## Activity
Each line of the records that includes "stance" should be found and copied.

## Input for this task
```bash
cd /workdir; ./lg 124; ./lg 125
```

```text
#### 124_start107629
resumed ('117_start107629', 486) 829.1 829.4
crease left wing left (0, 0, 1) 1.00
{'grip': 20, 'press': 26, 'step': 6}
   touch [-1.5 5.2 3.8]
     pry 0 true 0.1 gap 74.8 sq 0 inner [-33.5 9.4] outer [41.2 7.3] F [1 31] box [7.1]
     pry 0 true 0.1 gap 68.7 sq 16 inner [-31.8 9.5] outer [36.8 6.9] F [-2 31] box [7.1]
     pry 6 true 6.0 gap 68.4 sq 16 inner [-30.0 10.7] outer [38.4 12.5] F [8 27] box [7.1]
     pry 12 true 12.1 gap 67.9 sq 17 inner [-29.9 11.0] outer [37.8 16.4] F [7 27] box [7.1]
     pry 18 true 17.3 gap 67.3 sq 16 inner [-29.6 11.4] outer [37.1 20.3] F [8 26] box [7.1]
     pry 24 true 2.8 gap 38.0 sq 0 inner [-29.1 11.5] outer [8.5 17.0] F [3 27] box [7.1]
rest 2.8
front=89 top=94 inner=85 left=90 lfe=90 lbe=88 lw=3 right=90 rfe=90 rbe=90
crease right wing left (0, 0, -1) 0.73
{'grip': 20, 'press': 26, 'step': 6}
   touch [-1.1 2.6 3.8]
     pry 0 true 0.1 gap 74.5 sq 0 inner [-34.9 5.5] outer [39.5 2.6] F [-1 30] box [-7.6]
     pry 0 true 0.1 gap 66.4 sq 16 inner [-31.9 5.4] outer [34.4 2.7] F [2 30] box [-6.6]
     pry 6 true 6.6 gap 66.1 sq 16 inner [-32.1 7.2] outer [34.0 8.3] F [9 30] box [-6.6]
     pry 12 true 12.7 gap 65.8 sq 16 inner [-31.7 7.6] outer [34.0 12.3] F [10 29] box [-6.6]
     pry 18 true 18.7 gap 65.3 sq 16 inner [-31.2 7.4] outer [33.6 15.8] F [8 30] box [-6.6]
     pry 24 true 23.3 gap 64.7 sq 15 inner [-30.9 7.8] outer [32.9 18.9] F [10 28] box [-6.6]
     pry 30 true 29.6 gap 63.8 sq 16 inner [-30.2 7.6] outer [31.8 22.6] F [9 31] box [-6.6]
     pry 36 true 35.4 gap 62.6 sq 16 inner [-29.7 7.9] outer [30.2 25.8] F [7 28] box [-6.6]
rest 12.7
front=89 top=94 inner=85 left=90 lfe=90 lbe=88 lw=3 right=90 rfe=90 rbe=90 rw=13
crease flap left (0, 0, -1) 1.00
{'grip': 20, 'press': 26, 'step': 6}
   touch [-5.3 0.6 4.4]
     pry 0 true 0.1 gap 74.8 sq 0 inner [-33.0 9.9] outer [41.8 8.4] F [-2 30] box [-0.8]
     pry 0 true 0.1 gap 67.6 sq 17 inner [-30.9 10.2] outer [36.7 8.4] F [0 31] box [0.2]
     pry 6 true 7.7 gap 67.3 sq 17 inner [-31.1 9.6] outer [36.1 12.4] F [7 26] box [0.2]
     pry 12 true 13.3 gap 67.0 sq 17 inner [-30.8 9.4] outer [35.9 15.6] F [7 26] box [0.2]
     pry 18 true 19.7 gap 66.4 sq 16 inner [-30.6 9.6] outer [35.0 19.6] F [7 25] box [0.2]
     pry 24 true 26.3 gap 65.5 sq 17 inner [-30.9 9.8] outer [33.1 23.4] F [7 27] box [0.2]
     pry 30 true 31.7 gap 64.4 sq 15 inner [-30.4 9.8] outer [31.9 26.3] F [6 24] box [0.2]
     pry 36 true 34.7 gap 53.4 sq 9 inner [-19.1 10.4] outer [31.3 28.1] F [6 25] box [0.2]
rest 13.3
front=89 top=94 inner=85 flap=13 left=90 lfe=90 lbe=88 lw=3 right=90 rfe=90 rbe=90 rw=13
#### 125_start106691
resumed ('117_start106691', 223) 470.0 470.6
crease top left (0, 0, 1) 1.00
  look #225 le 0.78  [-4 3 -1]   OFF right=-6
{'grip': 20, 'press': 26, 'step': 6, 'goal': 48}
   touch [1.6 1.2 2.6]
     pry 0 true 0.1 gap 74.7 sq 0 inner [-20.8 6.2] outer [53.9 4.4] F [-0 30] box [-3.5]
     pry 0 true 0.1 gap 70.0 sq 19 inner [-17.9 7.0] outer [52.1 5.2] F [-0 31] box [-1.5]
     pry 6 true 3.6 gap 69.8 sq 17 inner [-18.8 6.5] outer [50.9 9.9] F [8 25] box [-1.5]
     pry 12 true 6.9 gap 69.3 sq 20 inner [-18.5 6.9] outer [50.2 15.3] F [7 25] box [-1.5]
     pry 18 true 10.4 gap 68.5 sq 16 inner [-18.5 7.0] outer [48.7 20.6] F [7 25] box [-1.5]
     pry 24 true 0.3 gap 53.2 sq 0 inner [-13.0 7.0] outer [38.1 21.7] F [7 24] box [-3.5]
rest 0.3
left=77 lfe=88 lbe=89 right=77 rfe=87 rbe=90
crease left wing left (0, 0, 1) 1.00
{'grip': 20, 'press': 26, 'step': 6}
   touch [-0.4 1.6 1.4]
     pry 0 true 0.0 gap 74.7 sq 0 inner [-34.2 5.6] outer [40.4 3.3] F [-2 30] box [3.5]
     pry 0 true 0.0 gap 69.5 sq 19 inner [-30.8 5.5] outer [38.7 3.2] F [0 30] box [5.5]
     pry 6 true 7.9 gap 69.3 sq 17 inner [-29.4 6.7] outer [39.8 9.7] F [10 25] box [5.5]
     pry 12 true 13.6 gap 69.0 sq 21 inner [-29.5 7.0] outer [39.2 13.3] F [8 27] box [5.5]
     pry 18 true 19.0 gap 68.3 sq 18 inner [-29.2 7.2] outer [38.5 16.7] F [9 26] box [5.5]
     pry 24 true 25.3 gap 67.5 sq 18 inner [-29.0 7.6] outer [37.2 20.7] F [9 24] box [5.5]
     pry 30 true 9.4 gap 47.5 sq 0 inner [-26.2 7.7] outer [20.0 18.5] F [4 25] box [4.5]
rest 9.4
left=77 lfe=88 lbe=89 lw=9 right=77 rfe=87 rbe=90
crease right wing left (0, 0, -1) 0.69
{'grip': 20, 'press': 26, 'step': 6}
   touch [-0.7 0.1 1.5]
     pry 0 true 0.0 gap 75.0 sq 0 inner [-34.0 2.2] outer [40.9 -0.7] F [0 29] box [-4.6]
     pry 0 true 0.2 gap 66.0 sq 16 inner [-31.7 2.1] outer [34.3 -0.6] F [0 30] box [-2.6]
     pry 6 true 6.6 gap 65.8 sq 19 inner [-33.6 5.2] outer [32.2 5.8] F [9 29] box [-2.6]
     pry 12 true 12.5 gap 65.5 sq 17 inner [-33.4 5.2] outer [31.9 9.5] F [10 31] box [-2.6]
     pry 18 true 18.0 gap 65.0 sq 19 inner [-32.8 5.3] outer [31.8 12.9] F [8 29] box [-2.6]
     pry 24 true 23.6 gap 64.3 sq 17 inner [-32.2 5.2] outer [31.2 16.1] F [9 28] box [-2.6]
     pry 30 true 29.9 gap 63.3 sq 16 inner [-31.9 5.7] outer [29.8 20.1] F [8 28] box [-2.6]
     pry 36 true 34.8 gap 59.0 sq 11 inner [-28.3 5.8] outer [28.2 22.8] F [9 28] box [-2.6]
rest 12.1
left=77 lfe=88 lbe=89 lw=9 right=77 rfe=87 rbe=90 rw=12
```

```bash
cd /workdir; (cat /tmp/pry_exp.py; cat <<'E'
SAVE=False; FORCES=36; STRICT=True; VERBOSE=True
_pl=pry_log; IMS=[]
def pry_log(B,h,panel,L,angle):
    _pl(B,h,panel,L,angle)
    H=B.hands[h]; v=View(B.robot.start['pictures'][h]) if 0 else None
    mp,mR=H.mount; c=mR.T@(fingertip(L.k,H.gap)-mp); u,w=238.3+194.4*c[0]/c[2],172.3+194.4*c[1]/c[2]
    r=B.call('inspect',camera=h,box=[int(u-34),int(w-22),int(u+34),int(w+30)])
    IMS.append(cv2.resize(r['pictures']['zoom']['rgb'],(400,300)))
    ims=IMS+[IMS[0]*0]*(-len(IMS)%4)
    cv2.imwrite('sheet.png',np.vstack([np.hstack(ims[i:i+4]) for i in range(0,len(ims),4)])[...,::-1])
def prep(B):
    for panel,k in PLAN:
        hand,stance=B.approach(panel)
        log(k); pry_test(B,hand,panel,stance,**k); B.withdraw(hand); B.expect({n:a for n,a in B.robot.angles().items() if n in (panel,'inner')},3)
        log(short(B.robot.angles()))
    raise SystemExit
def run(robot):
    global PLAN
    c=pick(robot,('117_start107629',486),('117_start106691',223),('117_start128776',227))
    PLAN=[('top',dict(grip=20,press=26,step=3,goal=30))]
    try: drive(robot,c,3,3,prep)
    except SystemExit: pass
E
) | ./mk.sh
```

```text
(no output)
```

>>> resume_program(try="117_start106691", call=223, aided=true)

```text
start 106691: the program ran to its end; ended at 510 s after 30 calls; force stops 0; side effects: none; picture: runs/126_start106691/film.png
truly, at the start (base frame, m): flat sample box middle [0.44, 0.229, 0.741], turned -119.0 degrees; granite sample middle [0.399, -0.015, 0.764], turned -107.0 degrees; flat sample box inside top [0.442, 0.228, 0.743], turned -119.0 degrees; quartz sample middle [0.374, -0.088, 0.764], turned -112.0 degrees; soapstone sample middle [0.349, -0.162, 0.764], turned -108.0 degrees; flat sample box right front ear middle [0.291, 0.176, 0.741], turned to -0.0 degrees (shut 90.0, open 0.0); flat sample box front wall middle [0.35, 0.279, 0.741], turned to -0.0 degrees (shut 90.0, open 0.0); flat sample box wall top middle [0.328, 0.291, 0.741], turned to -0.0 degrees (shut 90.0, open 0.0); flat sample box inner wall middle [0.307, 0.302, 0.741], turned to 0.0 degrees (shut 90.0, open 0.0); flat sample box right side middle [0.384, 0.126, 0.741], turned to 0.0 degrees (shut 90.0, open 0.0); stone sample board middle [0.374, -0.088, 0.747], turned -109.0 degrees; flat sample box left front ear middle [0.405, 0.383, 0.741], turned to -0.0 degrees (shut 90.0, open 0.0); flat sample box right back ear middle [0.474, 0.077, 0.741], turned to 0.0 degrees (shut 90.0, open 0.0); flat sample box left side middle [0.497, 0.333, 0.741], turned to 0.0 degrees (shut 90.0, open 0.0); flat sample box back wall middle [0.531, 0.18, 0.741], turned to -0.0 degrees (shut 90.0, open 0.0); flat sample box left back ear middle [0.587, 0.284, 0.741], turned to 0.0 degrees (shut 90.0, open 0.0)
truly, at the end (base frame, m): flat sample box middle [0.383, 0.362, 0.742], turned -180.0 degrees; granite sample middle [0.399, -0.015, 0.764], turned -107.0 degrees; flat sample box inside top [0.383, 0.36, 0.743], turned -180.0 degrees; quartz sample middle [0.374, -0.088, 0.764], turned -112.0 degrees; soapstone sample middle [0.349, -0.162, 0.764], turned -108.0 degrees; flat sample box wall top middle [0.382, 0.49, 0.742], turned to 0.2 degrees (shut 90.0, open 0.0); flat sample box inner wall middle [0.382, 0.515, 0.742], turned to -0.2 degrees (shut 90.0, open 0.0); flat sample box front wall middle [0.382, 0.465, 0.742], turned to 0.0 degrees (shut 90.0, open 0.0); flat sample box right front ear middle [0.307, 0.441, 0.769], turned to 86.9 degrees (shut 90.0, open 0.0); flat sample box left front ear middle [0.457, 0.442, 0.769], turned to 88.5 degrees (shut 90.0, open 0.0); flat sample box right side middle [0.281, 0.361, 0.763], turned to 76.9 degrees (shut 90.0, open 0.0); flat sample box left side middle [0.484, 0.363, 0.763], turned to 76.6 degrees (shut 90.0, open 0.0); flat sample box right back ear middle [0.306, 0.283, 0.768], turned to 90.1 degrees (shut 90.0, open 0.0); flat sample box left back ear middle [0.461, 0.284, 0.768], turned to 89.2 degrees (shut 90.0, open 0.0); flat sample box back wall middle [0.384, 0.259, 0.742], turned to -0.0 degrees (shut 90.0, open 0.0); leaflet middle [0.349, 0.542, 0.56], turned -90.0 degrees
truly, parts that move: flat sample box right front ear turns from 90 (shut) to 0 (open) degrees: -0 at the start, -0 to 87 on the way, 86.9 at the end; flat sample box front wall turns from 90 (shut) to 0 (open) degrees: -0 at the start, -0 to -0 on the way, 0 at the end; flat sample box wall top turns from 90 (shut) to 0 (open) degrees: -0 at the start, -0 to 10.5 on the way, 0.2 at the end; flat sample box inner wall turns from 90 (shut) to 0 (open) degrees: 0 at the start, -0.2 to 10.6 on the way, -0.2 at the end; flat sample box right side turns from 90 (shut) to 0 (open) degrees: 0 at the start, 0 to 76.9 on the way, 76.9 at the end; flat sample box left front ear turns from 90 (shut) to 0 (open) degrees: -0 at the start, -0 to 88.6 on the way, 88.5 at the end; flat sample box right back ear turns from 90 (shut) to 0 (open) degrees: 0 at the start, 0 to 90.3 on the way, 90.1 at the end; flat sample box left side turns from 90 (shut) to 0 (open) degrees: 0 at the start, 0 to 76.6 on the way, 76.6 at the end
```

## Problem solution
        hand,stance=B.approach(panel)
        log(k); pry_test(B,hand,panel,stance,**k); B.withdraw(hand); B.expect({n:a for n,a in B.robot.angles().items() if n in (panel,'inner')},3)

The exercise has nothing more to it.